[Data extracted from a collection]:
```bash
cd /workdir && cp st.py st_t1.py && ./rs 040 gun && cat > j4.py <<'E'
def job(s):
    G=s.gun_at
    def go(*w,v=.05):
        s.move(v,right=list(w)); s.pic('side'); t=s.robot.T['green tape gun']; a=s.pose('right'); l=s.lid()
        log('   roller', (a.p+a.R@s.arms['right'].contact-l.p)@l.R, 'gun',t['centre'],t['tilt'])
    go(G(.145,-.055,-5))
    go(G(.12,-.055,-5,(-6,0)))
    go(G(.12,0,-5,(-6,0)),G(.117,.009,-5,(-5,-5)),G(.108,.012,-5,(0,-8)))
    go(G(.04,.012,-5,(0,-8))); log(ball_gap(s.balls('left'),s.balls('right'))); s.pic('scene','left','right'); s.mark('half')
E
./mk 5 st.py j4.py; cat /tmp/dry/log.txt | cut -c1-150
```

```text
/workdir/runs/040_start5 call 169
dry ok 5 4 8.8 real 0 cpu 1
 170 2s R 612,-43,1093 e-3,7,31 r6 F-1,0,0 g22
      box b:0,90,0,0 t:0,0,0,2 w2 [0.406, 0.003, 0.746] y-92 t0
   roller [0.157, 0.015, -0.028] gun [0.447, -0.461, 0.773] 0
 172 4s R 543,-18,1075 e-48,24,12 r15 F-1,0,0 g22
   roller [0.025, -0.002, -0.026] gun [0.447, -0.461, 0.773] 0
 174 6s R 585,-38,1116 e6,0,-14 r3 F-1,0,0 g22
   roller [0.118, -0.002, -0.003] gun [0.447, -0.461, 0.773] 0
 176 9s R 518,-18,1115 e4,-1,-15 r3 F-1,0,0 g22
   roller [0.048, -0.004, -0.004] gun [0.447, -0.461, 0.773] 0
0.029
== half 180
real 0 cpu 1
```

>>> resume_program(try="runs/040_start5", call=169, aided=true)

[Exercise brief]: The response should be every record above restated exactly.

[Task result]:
```bash
cd /workdir && cp st.py st_t1.py && ./rs 040 gun && cat > j4.py <<'E'
def job(s):
    G=s.gun_at
    def go(*w,v=.05):
        s.move(v,right=list(w)); s.pic('side'); t=s.robot.T['green tape gun']; a=s.pose('right'); l=s.lid()
        log('   roller', (a.p+a.R@s.arms['right'].contact-l.p)@l.R, 'gun',t['centre'],t['tilt'])
    go(G(.145,-.055,-5))
    go(G(.12,-.055,-5,(-6,0)))
    go(G(.12,0,-5,(-6,0)),G(.117,.009,-5,(-5,-5)),G(.108,.012,-5,(0,-8)))
    go(G(.04,.012,-5,(0,-8))); log(ball_gap(s.balls('left'),s.balls('right'))); s.pic('scene','left','right'); s.mark('half')
E
./mk 5 st.py j4.py; cat /tmp/dry/log.txt | cut -c1-150
```

```text
/workdir/runs/040_start5 call 169
dry ok 5 4 8.8 real 0 cpu 1
 170 2s R 612,-43,1093 e-3,7,31 r6 F-1,0,0 g22
      box b:0,90,0,0 t:0,0,0,2 w2 [0.406, 0.003, 0.746] y-92 t0
   roller [0.157, 0.015, -0.028] gun [0.447, -0.461, 0.773] 0
 172 4s R 543,-18,1075 e-48,24,12 r15 F-1,0,0 g22
   roller [0.025, -0.002, -0.026] gun [0.447, -0.461, 0.773] 0
 174 6s R 585,-38,1116 e6,0,-14 r3 F-1,0,0 g22
   roller [0.118, -0.002, -0.003] gun [0.447, -0.461, 0.773] 0
 176 9s R 518,-18,1115 e4,-1,-15 r3 F-1,0,0 g22
   roller [0.048, -0.004, -0.004] gun [0.447, -0.461, 0.773] 0
0.029
== half 180
real 0 cpu 1
```

>>> resume_program(try="runs/040_start5", call=169, aided=true)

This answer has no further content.